I used to make fun of my brother for being apolitical, not knowing about the latest political scandal or who the current vice president is (that’s a slight exaggeration). And now, I envy him. In fact, I’m trying to be more like him.

On Friday, October 6, 2023, we got the official call from our IVF nurse that we were pregnant — that the embryo transfer was successful. And the following day, October 7, the conflict between Israel and Hamas began. I distinctly remember that day: I looked at Brandon and said, “I can’t take this on right now. I can’t get sucked into that.” I know it may sound harsh or like I don’t care about what’s going on, but I knew I could not take on the weight of human suffering around the world while trying to maintain a stress-free environment in our home — in my heart, in order for this pregnancy to continue (if you’ve experienced pregnancy loss, you know the feeling). So for weeks (and still to this day), I consciously choose to skip over Instagram stories about what’s happening, in an effort to preserve my own peace.

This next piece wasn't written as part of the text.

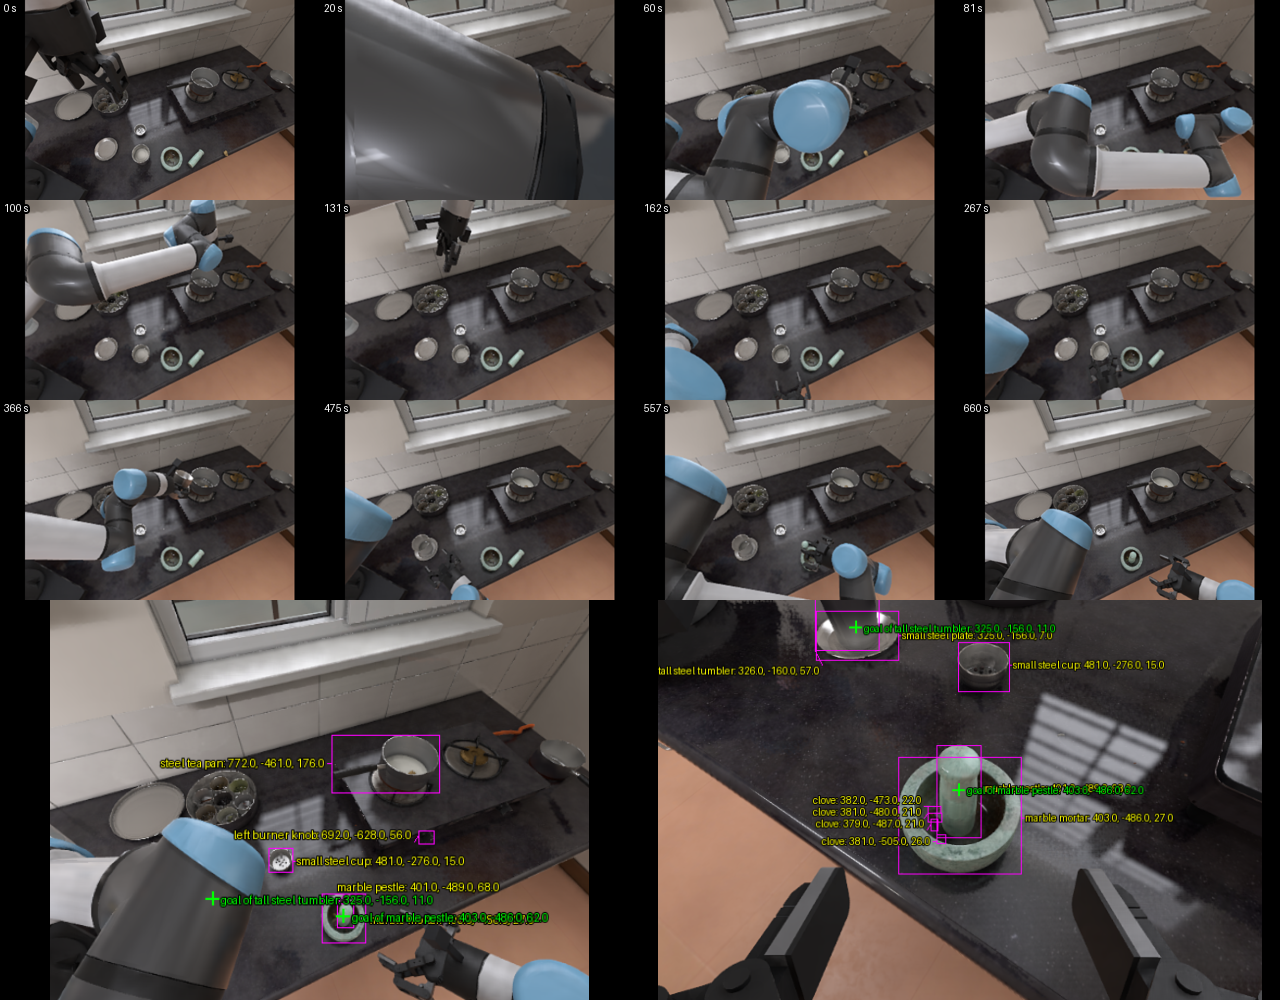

Some may think this is heartless or self-conceited — or that “silence is violence” — but if I’m being completely honest, what can I personally do about the conflict? Aside from worry, feel sad, and fill my mind with horrible images I can’t unsee. Not to mention, you would think this would be a global tragedy where we all collectively mourn the loss of human life, but it has instead become the most politically charged topic on my feed. So here we are again, with differing opinions and aggressive emojis filling my screen, blaming and ostracizing the other side.

So this decision to step away from the news in October has naturally bled into this year, a time when we know the heat will only be turned up as we get closer to Election Day. I am still a big promoter of voting and will absolutely do my civic duty on that day — but I won’t make the rest of the days of 2024, both before and after the election, filled with anxiety, contention and anger towards people who hold different views than I do. There’s a difference between remaining informed about major issues and candidates in a healthy way and completely getting sucked into the talking heads on TV and social media with their individual opinions being broadcasted as “news.”

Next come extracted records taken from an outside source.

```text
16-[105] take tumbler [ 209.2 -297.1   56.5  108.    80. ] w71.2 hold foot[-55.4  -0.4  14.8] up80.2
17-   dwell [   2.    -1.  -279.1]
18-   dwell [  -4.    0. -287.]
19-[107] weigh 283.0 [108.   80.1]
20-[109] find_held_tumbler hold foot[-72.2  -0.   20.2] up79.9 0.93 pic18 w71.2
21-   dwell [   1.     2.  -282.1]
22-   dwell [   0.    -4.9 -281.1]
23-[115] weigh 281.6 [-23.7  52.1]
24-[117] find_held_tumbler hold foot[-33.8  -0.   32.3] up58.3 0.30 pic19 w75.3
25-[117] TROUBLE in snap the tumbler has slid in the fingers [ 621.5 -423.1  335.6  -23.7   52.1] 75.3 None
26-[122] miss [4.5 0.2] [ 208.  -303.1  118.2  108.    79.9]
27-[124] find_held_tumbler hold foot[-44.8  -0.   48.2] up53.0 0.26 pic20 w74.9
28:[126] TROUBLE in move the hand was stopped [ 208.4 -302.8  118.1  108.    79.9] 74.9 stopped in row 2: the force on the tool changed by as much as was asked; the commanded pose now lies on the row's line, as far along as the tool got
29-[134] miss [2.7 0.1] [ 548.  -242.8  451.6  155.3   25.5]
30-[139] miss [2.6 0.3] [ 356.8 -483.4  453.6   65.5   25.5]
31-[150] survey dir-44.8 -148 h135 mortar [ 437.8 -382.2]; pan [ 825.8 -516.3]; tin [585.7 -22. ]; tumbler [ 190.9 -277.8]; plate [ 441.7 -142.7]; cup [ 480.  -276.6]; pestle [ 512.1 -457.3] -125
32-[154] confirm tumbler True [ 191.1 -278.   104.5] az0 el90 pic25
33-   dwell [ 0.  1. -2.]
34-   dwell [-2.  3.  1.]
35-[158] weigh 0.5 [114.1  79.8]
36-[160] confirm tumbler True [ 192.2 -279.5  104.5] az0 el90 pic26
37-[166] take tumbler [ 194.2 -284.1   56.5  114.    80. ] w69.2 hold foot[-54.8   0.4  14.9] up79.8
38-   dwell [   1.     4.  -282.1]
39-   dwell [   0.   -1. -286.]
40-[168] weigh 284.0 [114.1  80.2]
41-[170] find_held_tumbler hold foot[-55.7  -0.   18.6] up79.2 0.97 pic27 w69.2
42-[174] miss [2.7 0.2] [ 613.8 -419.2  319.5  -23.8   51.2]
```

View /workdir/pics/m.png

Marcus Aurelius, a Stoic philosopher and a Roman emperor from 161 to 180 AD, once said:

“You have power over your mind — not outside events. Realize this, and you will find strength.”

This is a liberating reality — to realize we don’t have control over what happens in the world. But we do have control over our mind and what we expose it to on a regular basis.

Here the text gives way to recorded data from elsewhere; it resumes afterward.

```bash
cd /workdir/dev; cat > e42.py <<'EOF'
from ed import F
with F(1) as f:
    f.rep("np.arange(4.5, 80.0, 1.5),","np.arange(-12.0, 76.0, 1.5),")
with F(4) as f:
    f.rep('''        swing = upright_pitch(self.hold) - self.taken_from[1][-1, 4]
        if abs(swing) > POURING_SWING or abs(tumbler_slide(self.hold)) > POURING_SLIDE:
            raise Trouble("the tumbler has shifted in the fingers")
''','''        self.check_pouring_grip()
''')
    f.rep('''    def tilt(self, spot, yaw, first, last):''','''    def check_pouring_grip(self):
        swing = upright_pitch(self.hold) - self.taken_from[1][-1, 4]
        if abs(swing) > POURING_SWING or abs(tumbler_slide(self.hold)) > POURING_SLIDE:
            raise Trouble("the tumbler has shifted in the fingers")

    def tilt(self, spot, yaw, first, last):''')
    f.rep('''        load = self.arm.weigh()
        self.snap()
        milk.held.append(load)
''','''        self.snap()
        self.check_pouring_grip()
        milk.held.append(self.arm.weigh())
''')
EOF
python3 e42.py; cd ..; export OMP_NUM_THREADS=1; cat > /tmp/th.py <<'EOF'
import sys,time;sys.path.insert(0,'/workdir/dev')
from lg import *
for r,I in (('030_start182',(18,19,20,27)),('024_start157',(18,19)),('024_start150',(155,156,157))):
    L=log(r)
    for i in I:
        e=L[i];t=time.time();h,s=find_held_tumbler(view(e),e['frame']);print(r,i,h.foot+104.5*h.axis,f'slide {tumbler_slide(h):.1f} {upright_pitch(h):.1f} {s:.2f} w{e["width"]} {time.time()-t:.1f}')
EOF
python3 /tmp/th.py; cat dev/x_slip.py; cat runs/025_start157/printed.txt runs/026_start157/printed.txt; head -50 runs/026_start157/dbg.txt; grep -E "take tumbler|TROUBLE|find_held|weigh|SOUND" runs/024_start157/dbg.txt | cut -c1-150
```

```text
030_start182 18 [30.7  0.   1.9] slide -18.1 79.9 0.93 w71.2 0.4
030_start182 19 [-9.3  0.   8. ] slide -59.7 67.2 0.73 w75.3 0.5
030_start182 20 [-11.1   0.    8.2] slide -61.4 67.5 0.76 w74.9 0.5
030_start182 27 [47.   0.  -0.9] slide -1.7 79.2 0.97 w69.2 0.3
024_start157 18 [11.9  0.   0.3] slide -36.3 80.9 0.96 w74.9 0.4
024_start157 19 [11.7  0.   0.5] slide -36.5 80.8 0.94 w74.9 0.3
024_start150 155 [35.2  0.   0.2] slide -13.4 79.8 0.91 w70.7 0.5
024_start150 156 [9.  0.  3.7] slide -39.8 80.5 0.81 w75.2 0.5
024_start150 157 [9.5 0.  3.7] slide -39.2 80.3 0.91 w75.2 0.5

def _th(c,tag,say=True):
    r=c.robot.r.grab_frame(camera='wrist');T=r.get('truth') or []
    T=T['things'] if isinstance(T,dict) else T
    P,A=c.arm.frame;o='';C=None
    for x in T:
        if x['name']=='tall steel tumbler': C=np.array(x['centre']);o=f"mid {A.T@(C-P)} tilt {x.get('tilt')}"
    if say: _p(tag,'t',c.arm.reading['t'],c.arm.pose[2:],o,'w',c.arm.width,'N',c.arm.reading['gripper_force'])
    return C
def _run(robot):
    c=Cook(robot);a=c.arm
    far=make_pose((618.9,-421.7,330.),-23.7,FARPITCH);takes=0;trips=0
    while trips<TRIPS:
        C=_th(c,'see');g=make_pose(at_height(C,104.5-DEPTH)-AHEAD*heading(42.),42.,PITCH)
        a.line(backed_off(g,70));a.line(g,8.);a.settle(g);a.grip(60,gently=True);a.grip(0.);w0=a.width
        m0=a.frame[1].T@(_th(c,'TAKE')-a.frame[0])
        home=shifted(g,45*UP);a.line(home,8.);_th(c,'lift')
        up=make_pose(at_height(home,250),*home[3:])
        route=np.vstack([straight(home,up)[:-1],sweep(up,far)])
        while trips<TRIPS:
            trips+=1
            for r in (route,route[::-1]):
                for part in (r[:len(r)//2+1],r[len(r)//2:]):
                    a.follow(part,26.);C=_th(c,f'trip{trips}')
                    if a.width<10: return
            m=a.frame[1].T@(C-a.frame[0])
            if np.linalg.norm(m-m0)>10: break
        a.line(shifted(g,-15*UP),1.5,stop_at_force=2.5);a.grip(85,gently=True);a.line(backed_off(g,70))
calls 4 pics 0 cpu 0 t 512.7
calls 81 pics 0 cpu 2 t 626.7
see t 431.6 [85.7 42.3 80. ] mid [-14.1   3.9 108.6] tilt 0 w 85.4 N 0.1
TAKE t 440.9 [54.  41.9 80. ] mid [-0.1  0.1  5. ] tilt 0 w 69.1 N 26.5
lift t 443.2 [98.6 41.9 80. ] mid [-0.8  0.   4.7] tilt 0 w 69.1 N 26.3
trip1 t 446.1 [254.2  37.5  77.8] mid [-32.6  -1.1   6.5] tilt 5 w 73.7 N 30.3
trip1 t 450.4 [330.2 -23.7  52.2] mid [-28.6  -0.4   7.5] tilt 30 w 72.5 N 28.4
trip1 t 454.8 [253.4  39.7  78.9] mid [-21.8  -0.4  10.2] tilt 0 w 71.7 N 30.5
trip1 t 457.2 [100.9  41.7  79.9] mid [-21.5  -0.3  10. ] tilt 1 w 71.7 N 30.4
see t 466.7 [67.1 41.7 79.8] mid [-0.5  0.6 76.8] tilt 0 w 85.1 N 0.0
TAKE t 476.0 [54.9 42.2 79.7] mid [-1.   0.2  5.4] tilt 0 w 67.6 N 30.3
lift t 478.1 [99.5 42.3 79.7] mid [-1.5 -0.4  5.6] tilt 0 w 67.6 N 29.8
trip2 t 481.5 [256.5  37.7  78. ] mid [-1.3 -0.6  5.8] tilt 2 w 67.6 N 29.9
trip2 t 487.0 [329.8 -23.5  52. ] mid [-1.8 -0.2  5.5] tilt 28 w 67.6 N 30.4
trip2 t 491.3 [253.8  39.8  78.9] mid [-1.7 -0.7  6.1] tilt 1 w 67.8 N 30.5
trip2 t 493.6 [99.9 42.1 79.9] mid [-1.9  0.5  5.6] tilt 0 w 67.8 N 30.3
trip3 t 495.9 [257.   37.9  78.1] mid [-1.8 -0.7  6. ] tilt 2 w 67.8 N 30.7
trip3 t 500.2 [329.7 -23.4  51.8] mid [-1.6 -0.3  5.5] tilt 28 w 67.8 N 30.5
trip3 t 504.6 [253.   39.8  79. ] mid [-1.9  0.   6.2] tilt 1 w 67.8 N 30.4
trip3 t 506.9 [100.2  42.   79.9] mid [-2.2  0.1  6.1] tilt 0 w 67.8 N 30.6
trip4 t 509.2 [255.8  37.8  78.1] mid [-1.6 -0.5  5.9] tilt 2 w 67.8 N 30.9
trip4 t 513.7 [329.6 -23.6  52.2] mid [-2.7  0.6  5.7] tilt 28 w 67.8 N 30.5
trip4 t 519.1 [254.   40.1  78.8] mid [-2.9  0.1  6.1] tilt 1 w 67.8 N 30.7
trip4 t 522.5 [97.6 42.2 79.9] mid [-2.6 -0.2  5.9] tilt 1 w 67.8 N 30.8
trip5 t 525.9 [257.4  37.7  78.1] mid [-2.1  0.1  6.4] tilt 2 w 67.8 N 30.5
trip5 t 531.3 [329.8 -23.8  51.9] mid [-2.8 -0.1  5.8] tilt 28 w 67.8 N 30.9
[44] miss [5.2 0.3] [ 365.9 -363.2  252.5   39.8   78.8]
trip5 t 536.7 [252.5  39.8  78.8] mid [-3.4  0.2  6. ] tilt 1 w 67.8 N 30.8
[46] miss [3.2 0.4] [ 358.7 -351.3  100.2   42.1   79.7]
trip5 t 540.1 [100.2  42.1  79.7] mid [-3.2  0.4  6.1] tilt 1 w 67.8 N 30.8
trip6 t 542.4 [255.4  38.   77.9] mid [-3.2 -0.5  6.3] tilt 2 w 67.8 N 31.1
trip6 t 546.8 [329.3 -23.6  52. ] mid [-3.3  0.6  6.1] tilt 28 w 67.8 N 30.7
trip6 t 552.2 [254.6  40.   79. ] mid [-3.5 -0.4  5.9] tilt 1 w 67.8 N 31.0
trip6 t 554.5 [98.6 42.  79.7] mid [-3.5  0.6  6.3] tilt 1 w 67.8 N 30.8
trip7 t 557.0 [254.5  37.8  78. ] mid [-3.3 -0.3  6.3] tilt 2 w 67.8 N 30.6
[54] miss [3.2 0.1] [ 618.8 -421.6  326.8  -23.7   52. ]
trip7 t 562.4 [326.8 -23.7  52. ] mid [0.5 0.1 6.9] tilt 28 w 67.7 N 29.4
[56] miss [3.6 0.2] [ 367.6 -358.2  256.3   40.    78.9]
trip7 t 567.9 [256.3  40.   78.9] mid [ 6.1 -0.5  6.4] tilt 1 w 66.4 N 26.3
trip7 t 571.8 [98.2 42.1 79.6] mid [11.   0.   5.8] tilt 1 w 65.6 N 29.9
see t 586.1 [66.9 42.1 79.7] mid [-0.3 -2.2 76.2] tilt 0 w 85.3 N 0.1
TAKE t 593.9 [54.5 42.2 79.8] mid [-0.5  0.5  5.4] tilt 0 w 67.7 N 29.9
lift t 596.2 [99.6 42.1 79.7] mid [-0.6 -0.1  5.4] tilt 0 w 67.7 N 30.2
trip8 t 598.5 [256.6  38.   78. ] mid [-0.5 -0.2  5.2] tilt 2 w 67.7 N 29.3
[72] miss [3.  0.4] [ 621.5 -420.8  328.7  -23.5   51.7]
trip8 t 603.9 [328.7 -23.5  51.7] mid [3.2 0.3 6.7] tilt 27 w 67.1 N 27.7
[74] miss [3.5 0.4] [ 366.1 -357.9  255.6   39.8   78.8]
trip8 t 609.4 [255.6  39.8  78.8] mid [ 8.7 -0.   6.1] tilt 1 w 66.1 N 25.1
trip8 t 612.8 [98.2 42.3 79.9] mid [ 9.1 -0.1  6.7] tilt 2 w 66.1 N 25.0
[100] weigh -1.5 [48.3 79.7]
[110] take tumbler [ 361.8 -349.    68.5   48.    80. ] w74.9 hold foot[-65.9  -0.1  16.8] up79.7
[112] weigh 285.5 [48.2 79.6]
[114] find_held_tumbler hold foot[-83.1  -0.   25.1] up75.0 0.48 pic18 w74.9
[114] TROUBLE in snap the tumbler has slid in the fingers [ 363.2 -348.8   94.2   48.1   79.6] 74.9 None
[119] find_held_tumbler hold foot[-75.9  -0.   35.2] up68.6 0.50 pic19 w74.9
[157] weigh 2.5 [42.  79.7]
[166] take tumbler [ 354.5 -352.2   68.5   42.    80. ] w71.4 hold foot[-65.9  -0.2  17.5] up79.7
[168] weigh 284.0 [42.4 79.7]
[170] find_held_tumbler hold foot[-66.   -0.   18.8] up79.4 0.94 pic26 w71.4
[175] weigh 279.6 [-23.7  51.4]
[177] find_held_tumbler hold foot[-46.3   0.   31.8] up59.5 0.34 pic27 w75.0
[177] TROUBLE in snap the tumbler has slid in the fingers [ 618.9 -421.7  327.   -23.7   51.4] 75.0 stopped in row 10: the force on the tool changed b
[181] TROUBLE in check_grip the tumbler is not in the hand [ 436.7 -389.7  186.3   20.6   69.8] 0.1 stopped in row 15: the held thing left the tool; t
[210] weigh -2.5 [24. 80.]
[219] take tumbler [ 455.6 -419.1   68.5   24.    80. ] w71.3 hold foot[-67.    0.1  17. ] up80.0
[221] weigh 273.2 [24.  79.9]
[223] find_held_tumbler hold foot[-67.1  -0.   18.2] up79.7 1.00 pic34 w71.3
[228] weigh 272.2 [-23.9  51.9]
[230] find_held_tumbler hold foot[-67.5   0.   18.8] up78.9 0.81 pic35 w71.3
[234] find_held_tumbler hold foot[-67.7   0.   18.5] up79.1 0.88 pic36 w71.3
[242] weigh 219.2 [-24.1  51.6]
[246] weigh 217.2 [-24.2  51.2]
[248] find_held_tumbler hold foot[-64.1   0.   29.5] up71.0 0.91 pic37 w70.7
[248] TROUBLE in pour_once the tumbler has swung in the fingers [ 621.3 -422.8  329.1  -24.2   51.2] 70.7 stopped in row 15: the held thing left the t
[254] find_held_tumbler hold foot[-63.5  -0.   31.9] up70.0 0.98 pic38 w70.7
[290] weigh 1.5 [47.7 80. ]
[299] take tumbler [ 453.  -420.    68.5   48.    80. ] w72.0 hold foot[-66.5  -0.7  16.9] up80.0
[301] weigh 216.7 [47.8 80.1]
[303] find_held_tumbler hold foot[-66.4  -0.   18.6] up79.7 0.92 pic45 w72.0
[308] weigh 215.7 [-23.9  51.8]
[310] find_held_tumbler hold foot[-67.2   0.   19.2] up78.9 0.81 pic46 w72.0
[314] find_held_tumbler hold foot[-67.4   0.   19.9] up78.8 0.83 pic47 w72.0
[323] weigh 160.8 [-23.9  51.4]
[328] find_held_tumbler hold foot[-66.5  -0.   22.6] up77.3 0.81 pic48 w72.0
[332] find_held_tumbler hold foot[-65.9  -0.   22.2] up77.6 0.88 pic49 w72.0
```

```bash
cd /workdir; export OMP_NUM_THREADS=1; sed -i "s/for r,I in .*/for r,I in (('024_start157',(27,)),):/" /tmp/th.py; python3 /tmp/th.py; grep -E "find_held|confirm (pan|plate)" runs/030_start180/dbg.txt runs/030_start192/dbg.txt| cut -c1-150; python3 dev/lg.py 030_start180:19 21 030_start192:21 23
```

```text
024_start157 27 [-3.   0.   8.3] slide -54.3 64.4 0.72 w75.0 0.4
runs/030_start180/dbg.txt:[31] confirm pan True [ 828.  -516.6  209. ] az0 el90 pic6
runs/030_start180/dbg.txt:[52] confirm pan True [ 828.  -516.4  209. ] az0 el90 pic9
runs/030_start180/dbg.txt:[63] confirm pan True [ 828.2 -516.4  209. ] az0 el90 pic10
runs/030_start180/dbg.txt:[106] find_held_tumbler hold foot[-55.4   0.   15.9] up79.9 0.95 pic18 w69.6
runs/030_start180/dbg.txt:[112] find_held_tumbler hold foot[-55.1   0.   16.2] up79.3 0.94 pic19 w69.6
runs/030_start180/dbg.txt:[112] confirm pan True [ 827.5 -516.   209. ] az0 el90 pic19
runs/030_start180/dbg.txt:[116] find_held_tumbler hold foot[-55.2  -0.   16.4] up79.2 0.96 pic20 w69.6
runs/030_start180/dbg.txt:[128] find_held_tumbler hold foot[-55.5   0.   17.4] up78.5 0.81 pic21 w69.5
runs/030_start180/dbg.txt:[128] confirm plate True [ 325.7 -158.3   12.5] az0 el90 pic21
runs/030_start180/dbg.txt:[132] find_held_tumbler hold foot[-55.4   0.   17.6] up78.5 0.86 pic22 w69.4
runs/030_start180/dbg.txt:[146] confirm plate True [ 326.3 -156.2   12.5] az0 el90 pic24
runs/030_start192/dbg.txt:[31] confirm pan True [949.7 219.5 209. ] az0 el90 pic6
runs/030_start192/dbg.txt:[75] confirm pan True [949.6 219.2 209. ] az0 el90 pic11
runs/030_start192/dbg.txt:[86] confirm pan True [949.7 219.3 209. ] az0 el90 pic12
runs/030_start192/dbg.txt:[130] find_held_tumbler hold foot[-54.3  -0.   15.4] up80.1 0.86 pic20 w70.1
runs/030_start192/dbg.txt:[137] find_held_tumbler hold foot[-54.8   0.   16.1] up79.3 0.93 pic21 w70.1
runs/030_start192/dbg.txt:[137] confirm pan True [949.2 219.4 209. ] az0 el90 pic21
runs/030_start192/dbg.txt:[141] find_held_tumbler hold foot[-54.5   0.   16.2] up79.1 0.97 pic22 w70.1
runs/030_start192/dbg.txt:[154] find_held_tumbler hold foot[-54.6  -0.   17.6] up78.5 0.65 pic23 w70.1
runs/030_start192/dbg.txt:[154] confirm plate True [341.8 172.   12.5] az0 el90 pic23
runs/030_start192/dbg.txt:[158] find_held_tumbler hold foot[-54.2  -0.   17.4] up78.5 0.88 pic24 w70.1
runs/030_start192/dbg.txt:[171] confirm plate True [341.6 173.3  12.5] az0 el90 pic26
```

I’ve also found that news that is important enough will eventually reach me — usually in a very quick manner, thanks to social media. If I see someone posting about a tragic event close to me (for example, the shooting at Covenant School in Nashville), I can then look it up and stay informed as it unfolds. But that is a choice I can intentionally make, rather than getting blasted with a firehose of tragedies happening all across the globe.

This decision has left me feeling more grounded, more at peace, and less prone to practicing judgment or stoking arguments. I don’t see everything through a political lens anymore. Sure, I still have my convictions and opinions on certain issues, but I’m now able to engage with others human to human as opposed to Democrat to Republican.

Again, I’m not promoting a complete detachment from society and all the goings on, or a lack of action entirely. Voting, donating, and other forms of activism are important, especially for the issues you care about. But there is a way to have a thoughtful and healthy interaction with world events — one with boundaries and limits. After all, we are finite beings with a finite capacity for information, especially of the negative kind.

Instead, let’s fill our limited time dwelling on life-giving things, as Paul urges us to do in Philippians 4:8.

“Finally, brothers and sisters, whatever is true, whatever is noble, whatever is right, whatever is pure, whatever is lovely, whatever is admirable — if anything is excellent or praiseworthy — think about such things.”

What About You?

Have you also reduced your news intake? What benefits have you seen?